No Senado os republicanos mantiveram a maioria, e isso garante alguma folga para o presidente em meio ao furacão que atingiu a Casa Branca nestas midterms. Sem maioria em ambas as casas, dificilmente os democratas conseguirão levar adiante um pedido de impeachment de Trump, mas possuem força o bastante para barrar projetos cruciais para o presidente. Assim saem enfraquecidas a ideia estapafúrdia de construir um muro na fronteira com o México e a intenção de liquidar totalmente qualquer migalha de assistência pública na área da saúde.

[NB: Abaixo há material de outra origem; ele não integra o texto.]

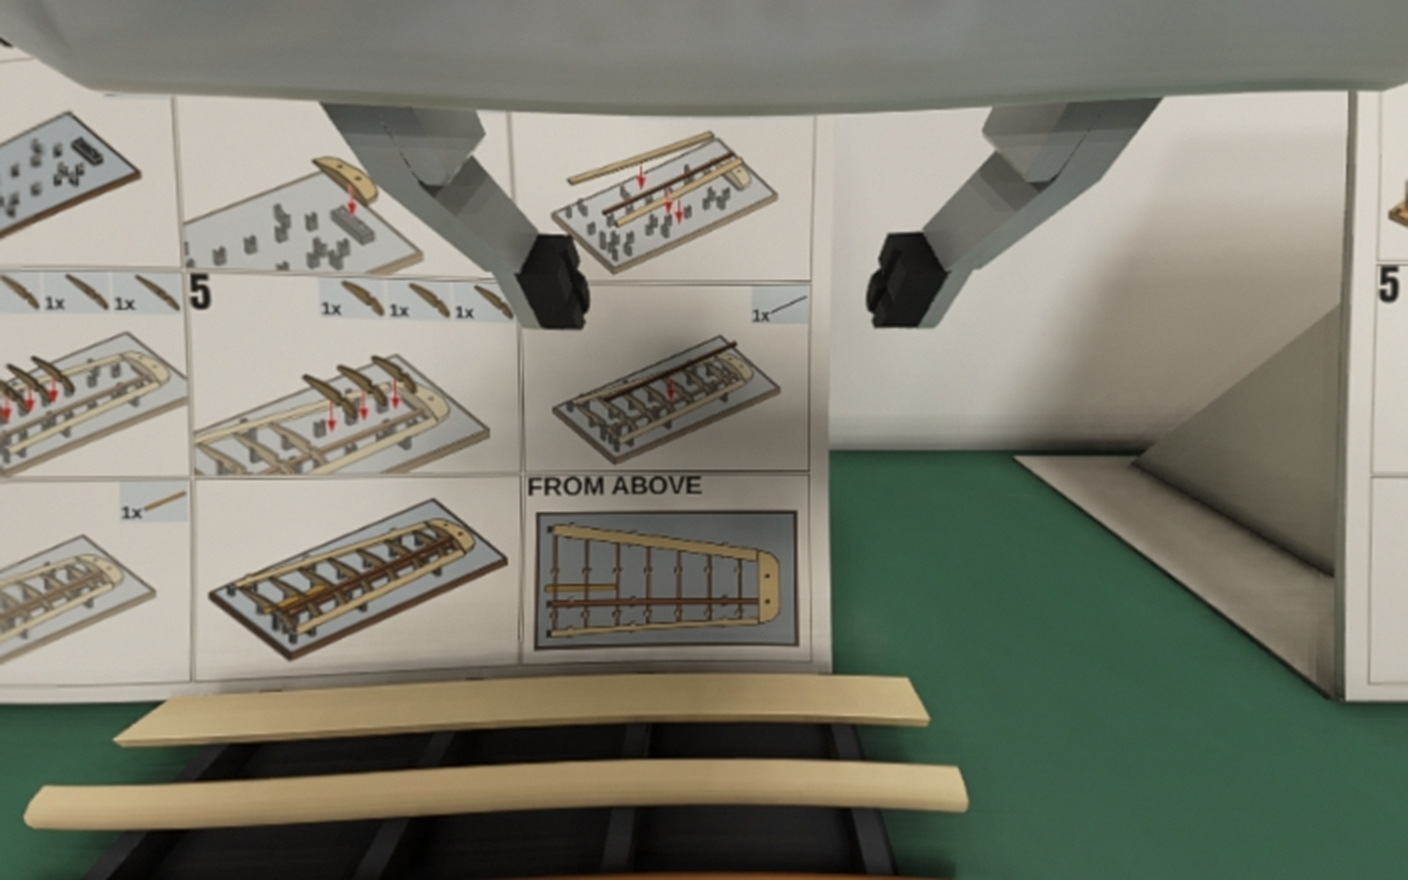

Não apenas as prioridades de Trump viram pó, como se fortalece o polo exatamente oposto a elas. O sistema bipartidário nos Estados Unidos não é oficial. Existem, registrados, centenas de partidos políticos. Mas na prática apenas os candidatos democratas e republicanos conseguem chegar ao poder. É evidente que ambas as siglas possuem divergências, algumas bastante profundas. Mas também está cristalina a convergência de uma cúpula democrata com a agenda republicana, com a defesa de um sistema político e econômico excludente, numa aliança umbilical com a elite financeira de Wall Street.

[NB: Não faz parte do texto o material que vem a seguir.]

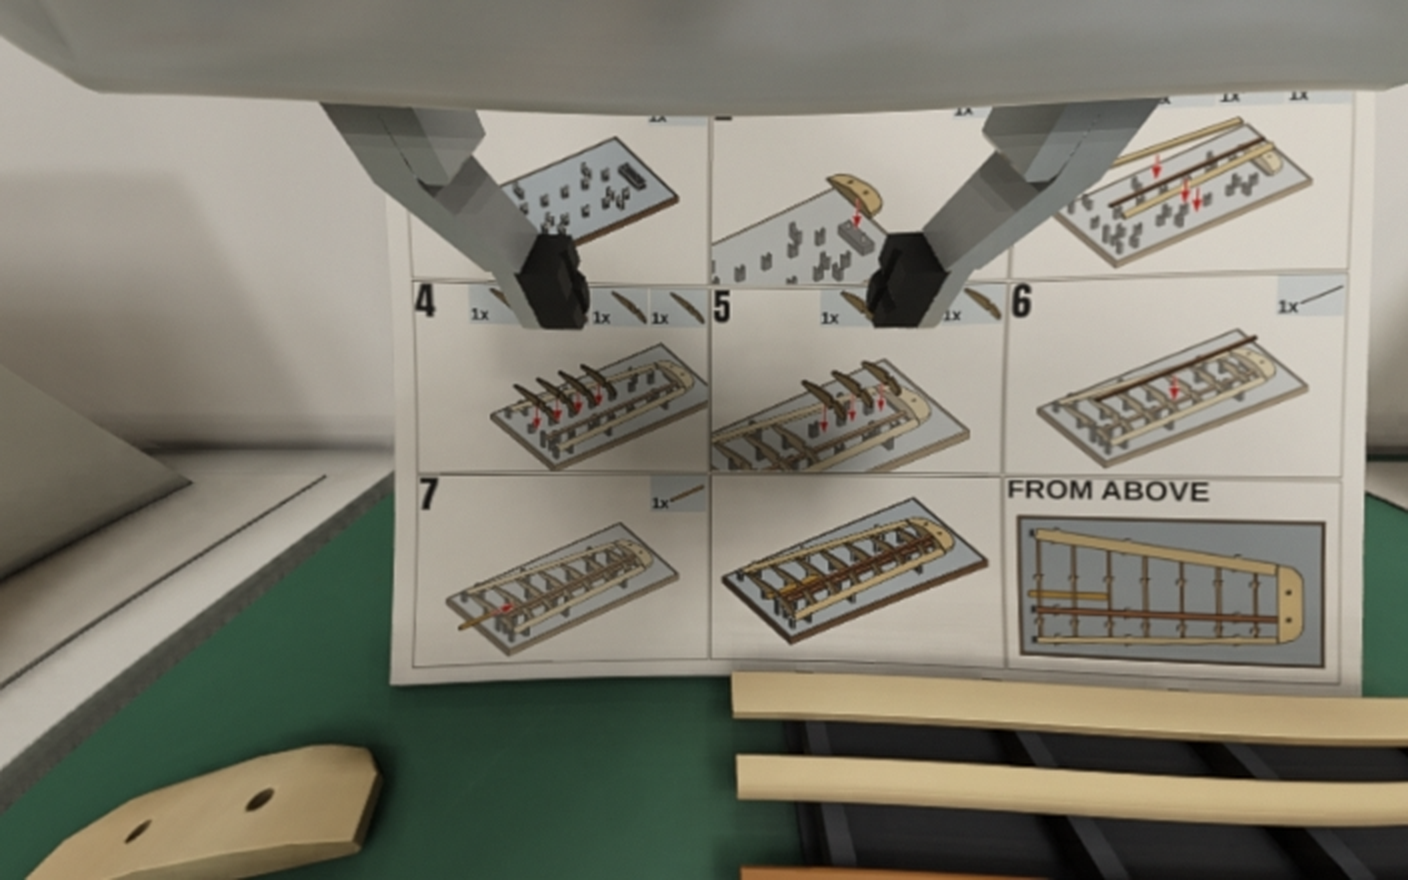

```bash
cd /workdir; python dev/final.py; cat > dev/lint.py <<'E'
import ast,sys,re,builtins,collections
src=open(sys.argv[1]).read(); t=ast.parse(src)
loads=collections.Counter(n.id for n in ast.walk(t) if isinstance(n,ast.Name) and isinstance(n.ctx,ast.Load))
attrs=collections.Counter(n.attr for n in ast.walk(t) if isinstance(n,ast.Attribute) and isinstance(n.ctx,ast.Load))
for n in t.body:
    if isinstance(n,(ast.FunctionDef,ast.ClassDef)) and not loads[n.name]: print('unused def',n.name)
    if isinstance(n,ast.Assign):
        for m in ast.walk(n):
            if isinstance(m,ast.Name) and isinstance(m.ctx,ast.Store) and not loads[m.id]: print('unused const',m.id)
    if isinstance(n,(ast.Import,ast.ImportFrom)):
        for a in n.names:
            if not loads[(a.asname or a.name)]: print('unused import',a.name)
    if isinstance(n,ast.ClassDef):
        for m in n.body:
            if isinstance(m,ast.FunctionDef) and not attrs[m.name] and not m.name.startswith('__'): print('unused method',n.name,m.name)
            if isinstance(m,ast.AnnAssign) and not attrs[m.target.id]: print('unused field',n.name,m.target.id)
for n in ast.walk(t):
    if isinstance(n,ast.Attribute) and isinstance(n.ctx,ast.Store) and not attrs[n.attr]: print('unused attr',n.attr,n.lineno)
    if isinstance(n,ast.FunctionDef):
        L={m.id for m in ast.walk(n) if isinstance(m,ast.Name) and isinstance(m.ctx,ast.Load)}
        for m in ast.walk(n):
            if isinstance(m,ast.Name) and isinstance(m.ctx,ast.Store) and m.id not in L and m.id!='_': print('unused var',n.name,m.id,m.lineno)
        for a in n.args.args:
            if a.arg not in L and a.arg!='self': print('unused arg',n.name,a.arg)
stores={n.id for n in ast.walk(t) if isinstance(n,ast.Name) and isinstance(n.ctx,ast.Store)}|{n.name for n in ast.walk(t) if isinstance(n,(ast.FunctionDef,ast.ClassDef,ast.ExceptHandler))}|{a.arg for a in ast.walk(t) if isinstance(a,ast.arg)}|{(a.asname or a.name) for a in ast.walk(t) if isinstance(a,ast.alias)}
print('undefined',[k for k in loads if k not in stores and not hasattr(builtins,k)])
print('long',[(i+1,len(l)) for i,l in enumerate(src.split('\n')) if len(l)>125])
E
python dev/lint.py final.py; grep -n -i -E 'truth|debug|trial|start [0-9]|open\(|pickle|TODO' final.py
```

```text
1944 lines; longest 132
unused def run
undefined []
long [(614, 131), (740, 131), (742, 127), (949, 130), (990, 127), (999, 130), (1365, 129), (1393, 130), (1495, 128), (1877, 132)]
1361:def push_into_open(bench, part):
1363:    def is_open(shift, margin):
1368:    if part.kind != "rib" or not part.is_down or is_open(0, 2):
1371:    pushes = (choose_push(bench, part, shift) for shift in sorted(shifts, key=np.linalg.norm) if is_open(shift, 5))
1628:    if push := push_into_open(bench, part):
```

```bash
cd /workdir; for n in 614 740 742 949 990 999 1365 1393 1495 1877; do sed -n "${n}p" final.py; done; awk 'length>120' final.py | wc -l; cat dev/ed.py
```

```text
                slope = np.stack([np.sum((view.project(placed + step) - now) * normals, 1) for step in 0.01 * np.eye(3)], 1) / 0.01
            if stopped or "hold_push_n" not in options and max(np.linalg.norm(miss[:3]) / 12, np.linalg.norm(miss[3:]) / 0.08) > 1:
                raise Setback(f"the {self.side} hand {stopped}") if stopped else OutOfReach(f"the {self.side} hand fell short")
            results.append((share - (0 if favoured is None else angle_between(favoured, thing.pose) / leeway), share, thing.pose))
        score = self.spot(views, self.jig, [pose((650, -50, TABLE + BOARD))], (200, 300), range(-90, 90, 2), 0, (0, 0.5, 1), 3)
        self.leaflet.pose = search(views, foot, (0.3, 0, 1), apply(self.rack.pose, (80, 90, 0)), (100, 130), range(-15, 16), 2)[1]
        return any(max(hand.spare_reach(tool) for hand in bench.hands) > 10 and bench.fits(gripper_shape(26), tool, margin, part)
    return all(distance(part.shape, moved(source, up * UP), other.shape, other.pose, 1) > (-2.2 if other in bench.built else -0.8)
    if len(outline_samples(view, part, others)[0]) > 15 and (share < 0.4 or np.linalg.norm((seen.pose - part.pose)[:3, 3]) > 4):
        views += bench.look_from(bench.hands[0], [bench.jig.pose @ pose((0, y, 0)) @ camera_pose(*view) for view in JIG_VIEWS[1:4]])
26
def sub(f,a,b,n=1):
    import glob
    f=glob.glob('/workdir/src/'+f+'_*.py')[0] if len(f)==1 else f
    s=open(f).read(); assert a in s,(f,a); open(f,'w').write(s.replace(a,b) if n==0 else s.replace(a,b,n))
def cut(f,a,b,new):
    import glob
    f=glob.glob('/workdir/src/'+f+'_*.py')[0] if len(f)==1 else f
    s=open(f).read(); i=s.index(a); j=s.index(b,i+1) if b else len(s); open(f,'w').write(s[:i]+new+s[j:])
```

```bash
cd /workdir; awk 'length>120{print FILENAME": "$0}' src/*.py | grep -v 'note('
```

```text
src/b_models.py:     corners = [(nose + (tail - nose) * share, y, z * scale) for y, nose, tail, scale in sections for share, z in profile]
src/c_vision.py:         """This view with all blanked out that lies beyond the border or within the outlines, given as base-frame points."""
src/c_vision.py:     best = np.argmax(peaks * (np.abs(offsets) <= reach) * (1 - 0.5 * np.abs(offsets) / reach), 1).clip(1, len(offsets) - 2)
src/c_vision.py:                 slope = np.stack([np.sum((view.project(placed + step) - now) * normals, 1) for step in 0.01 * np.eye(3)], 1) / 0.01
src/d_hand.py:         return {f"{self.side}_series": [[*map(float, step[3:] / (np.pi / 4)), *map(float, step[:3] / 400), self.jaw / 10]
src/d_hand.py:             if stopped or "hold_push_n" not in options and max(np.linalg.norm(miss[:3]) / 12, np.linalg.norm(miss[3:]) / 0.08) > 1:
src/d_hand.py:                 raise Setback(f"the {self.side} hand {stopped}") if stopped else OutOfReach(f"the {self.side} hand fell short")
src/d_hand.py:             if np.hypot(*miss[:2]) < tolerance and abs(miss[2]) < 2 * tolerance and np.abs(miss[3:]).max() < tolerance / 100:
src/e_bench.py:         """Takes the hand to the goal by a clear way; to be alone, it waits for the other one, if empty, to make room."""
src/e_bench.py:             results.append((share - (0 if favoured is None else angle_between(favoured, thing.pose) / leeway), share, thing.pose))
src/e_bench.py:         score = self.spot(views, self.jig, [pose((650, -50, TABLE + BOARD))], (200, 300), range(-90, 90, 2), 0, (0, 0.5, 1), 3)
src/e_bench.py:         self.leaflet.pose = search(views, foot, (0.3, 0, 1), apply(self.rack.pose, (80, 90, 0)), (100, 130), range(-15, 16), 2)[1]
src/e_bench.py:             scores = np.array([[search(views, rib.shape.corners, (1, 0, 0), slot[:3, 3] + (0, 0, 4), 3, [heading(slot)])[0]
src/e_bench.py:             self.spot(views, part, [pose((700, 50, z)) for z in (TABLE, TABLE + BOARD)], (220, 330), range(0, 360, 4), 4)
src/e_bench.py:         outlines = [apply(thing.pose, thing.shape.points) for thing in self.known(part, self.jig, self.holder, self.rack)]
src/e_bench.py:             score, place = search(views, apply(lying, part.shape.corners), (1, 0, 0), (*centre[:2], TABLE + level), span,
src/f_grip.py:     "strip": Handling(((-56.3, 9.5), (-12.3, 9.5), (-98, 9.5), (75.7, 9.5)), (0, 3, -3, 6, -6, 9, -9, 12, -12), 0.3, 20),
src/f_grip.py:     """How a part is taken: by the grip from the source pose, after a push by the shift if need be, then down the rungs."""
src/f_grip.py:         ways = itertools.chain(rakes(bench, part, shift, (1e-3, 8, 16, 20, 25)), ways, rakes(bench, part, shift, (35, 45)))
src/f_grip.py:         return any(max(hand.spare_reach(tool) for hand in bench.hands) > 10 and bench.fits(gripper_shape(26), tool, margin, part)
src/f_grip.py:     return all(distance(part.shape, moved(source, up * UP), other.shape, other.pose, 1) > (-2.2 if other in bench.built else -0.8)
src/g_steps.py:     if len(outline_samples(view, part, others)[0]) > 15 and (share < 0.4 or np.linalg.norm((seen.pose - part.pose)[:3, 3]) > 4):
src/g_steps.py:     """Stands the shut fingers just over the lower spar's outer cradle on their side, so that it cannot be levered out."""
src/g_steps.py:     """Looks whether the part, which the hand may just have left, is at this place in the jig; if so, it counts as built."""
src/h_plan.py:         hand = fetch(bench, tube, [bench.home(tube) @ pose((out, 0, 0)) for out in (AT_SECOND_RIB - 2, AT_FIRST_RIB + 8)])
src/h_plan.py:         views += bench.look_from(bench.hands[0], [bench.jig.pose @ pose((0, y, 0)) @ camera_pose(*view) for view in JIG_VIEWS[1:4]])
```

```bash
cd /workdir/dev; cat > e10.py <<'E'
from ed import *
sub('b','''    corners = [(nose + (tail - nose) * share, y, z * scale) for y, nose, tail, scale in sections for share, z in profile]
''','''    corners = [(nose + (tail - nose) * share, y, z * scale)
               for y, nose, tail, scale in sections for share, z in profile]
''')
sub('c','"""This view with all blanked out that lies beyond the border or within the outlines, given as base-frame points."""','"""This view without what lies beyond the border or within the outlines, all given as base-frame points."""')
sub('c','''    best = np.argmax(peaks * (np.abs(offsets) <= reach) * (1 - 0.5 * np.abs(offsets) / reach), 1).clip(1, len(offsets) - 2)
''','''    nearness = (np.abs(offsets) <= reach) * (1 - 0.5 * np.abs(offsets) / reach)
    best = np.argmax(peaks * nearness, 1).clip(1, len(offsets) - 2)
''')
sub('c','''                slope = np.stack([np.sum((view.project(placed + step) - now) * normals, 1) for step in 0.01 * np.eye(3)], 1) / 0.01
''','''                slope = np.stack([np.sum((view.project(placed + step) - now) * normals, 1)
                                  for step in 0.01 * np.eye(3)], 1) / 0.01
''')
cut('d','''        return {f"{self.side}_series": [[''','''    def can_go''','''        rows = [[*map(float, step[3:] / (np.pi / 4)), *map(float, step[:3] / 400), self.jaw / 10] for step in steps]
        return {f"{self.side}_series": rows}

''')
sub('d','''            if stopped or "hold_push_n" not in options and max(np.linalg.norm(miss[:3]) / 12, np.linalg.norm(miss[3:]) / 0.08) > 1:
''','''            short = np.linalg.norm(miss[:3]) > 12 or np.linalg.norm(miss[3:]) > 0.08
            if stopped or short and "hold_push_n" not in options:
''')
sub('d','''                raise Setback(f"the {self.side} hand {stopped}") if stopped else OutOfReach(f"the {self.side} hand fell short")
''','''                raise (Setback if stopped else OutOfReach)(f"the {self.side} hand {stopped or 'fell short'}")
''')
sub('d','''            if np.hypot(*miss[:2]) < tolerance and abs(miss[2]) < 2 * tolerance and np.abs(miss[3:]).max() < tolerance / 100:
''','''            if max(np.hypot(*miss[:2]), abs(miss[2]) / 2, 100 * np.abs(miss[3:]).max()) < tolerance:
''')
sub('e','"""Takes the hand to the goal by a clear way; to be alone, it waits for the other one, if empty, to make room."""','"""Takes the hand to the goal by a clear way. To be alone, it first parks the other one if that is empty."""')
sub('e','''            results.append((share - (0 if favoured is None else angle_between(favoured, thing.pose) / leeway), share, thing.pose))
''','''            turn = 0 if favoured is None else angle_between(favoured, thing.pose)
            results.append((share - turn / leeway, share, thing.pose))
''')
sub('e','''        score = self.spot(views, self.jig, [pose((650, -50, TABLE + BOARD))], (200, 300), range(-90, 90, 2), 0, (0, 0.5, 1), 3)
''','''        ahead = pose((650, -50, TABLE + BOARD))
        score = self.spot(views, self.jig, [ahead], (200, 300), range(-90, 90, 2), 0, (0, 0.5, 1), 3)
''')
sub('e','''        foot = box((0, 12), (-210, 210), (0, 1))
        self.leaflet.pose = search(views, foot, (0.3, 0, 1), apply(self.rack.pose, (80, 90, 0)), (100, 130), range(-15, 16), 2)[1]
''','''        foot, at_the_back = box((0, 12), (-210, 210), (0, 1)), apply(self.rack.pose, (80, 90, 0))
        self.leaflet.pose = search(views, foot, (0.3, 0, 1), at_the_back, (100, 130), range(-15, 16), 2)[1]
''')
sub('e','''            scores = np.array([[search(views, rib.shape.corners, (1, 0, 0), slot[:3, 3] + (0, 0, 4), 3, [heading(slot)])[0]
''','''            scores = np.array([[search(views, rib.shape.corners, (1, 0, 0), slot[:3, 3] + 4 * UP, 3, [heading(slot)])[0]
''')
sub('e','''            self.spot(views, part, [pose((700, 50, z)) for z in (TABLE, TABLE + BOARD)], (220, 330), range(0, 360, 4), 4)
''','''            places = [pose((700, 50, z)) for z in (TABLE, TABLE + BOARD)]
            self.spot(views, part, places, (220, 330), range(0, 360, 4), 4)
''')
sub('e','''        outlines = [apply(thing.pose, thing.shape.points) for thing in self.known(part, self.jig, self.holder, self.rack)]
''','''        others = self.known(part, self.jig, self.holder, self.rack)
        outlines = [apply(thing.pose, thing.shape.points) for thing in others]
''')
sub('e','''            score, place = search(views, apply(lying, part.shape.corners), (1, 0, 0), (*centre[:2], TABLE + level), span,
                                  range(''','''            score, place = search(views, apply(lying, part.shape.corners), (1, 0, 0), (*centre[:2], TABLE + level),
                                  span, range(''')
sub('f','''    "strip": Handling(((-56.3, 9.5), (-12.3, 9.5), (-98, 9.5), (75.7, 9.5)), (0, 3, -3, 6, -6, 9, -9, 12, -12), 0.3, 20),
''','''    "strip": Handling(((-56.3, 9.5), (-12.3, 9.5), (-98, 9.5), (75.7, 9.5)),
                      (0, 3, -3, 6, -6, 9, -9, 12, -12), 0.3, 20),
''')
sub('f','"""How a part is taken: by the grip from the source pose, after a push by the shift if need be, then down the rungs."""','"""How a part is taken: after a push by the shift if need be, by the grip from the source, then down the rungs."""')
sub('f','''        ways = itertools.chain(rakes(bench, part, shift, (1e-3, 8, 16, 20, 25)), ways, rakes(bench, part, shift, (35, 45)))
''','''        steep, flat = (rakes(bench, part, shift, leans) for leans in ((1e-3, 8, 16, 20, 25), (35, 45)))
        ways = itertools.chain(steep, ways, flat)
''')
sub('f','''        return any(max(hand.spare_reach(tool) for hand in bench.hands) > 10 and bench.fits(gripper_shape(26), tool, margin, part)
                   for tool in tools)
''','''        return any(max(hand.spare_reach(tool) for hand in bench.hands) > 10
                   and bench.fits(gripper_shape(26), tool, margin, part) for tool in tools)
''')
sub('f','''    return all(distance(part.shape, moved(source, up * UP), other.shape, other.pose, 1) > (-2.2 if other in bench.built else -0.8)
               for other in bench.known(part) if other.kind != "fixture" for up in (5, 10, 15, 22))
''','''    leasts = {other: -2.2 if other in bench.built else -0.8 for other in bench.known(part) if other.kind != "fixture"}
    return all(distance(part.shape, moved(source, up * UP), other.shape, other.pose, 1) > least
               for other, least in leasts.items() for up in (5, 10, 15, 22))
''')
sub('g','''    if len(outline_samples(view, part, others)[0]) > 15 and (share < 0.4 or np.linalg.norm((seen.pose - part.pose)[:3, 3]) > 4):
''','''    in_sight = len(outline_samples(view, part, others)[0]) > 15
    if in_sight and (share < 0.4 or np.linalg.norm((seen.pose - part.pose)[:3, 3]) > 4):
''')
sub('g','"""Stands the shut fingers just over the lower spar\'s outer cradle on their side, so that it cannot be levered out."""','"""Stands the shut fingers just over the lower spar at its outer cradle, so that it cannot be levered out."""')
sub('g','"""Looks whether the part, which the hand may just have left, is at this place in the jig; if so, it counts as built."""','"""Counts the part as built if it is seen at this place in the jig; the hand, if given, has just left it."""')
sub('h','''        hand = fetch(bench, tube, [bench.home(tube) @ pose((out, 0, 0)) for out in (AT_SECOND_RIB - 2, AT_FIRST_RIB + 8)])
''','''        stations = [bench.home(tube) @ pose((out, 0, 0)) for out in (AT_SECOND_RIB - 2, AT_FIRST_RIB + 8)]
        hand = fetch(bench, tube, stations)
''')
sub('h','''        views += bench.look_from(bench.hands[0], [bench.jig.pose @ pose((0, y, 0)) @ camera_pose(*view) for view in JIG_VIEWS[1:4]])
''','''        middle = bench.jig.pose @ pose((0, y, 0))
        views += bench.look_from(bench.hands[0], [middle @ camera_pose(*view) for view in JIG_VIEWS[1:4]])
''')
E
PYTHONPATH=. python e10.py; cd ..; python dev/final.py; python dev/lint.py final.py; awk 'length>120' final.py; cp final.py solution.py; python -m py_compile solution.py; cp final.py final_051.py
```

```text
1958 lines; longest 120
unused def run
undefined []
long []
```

Isso começa a mudar a partir de agora. Ainda é muito cedo para afirmar que a hegemonia centrista do Partido Democrata está frontalmente ameaça. Mas os alicerces que a sustentam já começam a dar sinais de ruína. E no centro deste terremoto estão os socialistas democráticos.

Os Socialistas Democráticos da América (DSA, na sigla em inglês) são a organização de esquerda que mais cresce no país. Desde a eleição de Donald Trump, já passaram de 5 mil para 52 mil membros. Foram sem dúvida os grandes vitoriosos destas midterms e seus resultados ajudam a empurrar o Partido Democrata para a esquerda, contra a vontade de seu establishment.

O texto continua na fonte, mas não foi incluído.